August 1, 2019

New York City Releases Report on Demographics of Cultural Workforce

NEW YORK—The New York City Department of Cultural Affairs (DCLA) has released a demographic report on the workforce of cultural nonprofits that receive city funding. Commissioned by Mayor Bill de Blasio, the study, which was conducted through South Methodist University’s DataArts from August to October 2018, has unsurprisingly found that workplaces in the cultural sector are less diverse than the population of the city.

However, the report revealed that 65 percent of staffers at cultural organizations are women, 15 percent identify as LGBTQ, and 8 percent reported having a disability—women and people with disabilities are actually overrepresented, since 52 percent of the city’s population is female and only 4 percent of employed city residents reported having a disability. African Americans, Asians, and Hispanics remain underrepresented in the workforce, especially in top positions.

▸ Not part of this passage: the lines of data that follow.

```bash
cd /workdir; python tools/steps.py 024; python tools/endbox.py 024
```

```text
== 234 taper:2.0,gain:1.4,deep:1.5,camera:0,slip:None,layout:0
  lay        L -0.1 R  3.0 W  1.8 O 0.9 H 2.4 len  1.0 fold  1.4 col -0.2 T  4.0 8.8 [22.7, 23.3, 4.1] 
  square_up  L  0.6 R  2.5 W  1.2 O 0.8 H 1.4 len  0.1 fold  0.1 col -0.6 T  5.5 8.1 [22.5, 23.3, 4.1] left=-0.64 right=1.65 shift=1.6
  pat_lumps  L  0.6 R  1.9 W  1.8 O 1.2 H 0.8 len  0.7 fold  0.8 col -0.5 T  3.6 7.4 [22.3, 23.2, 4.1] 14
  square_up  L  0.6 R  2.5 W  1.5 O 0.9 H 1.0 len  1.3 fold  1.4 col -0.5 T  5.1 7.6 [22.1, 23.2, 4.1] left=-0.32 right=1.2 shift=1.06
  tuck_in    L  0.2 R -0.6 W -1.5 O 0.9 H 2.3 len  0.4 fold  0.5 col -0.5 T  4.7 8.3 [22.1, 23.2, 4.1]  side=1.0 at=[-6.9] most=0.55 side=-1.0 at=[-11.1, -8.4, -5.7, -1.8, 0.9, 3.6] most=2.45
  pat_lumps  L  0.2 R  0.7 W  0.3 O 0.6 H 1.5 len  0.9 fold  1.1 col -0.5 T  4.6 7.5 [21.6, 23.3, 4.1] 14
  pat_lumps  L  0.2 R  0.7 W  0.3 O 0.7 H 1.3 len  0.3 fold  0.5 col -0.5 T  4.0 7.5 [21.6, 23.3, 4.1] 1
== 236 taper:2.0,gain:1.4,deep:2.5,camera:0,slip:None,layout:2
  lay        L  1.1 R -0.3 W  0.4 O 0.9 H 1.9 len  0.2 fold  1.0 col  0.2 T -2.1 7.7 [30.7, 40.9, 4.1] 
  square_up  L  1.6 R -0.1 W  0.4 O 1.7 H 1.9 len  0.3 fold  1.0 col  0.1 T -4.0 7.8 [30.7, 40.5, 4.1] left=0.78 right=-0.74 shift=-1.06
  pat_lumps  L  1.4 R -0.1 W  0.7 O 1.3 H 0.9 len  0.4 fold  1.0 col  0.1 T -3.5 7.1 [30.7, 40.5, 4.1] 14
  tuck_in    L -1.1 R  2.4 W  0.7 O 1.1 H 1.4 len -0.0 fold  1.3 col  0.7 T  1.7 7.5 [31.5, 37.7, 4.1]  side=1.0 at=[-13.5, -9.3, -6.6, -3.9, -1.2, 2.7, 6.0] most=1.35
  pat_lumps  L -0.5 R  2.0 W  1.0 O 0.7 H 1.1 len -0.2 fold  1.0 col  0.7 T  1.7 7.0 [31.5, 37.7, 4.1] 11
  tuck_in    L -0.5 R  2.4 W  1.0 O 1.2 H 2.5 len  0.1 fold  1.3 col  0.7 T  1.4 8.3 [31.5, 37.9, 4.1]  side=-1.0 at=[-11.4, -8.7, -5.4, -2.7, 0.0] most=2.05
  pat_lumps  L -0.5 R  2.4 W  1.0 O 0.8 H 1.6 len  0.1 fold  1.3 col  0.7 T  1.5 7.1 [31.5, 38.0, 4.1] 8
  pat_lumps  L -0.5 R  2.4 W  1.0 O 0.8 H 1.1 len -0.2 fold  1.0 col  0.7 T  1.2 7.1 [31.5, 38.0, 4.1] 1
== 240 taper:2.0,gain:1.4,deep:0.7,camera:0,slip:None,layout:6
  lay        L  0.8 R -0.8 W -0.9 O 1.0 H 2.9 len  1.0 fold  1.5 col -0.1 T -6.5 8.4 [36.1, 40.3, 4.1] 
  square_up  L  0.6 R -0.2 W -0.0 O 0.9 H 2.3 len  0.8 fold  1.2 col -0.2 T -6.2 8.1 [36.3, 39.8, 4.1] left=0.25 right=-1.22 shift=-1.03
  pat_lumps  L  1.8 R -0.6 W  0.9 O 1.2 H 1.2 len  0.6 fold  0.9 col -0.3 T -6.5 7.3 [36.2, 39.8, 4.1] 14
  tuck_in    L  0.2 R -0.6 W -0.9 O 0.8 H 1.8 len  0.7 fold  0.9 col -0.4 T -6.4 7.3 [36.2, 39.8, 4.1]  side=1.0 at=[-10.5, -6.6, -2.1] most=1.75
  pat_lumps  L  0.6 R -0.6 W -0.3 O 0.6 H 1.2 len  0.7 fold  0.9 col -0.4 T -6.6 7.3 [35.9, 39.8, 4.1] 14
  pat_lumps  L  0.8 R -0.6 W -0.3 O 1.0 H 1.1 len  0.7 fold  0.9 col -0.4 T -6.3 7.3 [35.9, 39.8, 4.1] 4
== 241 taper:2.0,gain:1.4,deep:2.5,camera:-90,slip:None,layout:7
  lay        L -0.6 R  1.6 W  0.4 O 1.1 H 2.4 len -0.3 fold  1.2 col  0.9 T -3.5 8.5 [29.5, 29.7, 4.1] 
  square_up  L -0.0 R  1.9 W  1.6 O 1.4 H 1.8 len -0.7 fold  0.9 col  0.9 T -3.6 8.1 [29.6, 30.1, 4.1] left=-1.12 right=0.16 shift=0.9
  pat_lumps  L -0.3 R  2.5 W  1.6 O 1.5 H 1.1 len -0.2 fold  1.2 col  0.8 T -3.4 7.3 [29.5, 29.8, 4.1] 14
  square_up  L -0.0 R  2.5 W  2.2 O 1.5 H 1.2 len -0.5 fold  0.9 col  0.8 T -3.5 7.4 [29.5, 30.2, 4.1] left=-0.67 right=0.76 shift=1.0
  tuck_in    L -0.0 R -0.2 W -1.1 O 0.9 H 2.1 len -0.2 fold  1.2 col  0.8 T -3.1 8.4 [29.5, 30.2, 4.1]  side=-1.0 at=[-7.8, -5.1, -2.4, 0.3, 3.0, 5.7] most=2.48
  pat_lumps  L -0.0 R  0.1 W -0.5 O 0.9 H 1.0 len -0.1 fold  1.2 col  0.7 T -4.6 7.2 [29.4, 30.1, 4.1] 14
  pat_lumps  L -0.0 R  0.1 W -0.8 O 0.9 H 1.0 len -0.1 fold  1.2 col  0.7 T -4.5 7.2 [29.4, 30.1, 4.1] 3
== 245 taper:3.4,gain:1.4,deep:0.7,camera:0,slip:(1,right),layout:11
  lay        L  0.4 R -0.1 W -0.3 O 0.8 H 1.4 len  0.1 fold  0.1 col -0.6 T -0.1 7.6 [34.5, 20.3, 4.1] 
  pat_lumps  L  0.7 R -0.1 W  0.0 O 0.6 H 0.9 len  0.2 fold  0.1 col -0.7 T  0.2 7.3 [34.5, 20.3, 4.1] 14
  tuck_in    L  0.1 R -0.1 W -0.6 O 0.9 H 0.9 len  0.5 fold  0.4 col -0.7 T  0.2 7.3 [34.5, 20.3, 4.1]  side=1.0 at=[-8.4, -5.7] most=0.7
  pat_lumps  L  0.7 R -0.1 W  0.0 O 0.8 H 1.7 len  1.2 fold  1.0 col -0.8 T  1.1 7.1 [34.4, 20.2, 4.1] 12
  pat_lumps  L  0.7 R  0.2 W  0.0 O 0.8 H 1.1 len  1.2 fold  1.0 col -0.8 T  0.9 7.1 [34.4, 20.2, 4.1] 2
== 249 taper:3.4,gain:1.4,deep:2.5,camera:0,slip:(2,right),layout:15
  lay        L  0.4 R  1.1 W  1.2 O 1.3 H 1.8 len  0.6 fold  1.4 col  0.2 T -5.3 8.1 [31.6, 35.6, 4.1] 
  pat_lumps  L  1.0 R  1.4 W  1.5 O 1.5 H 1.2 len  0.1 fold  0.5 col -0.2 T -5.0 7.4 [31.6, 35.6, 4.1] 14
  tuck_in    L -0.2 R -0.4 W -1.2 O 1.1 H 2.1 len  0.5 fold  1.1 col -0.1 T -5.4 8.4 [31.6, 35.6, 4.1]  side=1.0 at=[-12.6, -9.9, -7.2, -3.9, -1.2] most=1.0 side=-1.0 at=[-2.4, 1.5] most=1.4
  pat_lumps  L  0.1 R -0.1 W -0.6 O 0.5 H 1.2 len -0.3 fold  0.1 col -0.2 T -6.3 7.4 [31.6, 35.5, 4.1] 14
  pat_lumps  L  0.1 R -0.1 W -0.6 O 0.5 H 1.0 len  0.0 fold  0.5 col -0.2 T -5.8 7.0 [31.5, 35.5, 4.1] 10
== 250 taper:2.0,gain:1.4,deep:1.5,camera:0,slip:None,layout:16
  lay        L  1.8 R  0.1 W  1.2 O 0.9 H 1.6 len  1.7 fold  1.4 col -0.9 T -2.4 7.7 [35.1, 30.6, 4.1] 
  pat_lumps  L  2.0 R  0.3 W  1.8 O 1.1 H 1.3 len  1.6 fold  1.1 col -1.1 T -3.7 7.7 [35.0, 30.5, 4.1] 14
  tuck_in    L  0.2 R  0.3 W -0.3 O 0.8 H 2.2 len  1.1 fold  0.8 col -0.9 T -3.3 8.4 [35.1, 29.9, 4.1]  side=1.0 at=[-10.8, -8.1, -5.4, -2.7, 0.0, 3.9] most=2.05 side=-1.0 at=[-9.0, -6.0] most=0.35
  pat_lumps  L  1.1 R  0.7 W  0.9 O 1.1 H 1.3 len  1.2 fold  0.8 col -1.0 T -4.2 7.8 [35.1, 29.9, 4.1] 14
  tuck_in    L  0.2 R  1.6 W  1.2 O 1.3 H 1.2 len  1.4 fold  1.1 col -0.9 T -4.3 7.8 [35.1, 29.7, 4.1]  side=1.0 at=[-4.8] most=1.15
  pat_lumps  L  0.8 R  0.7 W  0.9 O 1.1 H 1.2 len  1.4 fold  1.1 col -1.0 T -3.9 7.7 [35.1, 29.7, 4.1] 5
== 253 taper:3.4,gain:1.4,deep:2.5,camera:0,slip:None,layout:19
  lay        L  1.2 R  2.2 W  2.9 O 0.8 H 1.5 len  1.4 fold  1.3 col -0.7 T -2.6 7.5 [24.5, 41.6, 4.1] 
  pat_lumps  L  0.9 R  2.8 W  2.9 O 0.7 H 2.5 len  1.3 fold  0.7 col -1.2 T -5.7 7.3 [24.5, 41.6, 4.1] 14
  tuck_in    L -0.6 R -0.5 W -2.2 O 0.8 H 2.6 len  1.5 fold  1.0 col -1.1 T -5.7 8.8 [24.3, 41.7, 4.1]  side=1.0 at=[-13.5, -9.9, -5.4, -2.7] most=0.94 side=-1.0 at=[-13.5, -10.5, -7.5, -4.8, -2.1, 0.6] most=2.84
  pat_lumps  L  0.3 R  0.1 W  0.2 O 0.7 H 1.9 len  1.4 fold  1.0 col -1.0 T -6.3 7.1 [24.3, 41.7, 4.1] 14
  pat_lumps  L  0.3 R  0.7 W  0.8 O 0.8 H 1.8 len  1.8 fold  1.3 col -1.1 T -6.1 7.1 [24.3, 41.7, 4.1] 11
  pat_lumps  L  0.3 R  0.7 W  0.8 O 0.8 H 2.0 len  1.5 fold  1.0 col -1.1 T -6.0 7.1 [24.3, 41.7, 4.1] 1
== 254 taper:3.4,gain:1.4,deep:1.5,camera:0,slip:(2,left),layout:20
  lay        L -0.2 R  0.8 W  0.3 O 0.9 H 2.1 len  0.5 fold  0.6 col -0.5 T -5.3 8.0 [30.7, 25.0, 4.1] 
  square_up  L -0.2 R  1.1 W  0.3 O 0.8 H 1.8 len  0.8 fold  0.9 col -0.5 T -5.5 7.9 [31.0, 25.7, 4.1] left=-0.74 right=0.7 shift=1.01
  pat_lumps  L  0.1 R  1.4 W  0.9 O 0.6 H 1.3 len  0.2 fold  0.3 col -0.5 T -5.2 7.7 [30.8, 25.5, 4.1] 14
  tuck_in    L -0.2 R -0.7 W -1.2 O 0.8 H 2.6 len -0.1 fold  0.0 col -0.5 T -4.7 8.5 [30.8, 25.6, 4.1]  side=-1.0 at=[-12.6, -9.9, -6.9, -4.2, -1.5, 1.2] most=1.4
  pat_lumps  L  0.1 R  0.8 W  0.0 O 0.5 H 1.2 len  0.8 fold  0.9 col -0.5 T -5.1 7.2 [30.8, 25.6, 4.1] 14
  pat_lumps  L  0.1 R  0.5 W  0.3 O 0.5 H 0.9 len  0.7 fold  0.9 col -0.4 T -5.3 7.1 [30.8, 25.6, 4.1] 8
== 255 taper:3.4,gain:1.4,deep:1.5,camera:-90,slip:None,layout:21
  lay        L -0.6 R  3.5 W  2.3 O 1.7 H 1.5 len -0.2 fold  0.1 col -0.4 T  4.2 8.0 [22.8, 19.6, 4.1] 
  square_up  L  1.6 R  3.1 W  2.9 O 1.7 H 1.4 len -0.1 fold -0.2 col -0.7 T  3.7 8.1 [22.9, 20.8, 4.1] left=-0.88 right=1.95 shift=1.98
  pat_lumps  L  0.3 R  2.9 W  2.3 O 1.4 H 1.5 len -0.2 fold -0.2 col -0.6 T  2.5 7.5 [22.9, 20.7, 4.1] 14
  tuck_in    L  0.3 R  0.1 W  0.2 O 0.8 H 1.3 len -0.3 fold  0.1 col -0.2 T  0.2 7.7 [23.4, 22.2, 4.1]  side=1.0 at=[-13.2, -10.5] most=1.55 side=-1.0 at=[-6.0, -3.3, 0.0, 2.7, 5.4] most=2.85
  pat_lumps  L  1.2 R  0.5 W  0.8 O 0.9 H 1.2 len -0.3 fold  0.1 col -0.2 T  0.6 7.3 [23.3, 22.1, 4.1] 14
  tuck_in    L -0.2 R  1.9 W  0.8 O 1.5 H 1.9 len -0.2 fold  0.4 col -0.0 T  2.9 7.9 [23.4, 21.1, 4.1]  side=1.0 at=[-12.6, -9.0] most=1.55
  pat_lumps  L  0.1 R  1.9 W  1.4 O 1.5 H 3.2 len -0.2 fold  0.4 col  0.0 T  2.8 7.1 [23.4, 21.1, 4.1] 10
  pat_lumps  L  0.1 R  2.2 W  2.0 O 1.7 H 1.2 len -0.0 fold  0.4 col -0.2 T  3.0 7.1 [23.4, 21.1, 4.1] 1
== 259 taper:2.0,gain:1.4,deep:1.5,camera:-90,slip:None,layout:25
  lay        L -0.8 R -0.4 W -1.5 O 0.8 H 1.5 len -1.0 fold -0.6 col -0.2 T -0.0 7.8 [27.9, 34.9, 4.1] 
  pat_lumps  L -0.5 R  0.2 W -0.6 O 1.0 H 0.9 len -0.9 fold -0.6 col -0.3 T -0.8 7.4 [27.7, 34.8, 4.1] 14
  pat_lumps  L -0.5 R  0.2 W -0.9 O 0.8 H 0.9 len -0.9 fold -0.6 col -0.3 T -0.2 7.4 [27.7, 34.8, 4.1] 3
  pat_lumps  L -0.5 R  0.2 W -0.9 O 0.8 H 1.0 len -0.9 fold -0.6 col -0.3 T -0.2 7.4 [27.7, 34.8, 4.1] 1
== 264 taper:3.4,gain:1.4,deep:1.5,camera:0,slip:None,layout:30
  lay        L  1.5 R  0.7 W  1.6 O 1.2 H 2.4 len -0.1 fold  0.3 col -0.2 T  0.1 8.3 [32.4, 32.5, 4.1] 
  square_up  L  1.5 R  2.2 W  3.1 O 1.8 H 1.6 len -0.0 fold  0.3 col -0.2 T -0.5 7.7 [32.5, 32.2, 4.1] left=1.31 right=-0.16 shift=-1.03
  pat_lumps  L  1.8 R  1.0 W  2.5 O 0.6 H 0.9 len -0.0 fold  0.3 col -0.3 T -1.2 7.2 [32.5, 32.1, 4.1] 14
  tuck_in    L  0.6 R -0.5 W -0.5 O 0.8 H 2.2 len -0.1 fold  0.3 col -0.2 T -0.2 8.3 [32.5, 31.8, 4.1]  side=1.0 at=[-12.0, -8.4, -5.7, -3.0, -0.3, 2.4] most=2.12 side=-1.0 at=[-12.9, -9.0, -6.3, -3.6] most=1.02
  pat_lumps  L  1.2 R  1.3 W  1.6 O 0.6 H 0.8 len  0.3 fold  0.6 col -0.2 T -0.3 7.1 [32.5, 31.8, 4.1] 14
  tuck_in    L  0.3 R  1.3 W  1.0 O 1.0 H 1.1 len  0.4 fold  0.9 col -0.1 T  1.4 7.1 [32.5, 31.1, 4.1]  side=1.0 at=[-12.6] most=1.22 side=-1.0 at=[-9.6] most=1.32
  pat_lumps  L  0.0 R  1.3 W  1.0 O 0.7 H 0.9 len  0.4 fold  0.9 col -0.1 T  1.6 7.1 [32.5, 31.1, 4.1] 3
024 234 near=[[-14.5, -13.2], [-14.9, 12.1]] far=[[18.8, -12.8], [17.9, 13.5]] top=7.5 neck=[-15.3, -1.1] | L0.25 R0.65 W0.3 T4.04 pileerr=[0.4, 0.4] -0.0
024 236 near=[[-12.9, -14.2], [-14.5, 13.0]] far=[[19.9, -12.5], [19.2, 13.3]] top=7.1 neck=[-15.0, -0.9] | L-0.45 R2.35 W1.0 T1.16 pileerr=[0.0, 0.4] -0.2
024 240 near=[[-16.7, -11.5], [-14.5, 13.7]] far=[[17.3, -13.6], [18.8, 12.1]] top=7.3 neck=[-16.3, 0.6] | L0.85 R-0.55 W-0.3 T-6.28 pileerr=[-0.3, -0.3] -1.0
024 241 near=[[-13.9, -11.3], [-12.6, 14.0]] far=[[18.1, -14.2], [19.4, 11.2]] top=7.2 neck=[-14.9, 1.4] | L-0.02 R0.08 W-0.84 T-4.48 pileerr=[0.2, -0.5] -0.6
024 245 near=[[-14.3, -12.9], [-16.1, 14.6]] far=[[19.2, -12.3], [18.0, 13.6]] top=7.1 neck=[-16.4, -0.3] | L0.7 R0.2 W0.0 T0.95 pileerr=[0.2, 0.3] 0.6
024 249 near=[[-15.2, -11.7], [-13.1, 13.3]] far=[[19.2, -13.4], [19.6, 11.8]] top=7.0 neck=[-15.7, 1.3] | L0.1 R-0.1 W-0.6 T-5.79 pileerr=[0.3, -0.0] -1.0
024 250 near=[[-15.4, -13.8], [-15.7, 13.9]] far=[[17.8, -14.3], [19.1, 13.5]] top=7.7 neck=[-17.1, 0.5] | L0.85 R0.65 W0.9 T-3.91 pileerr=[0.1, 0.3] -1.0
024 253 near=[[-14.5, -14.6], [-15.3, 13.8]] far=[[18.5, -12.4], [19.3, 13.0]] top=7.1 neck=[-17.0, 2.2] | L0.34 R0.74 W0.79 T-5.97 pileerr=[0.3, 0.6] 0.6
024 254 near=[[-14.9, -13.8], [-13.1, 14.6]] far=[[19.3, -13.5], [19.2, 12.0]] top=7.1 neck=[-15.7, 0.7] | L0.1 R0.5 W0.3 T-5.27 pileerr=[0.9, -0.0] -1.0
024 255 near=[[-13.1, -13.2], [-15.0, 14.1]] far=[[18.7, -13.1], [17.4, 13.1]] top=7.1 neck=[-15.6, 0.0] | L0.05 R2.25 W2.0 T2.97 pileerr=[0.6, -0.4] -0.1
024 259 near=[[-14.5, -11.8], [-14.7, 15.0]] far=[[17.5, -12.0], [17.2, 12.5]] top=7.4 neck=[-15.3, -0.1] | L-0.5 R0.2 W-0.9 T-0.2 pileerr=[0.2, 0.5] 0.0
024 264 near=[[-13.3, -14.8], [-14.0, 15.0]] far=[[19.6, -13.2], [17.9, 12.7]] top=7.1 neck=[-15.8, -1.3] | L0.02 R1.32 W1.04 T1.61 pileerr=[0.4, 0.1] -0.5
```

The findings were drawn from 6,928 individuals from sixty-five arts and cultural organizations—thirty-three of which are situated on city property and thirty-two of which receive city funding. Data pertaining to five demographic characteristics—heritage, age, gender, sexual orientation, and disability—was submitted anonymously. Nearly three hundred of the participants were artists, 675 were board members, and 227 were curators. Eight hundred and twenty work in education, 396 in development, and 499 in administration, and 1,298 are volunteers.

According to the report, the majority-white positions at arts institutions are editorial, followed by library science and conservation, volunteer, and curatorial roles. The departments with the highest percentage of people of color are security, community engagement, retail, and facilities and operations. Forty-nine percent of artists and performers working with or at the institutions represented in the study are white, 18 percent are African American, 9 percent are Asian, and 7 percent are Hispanic.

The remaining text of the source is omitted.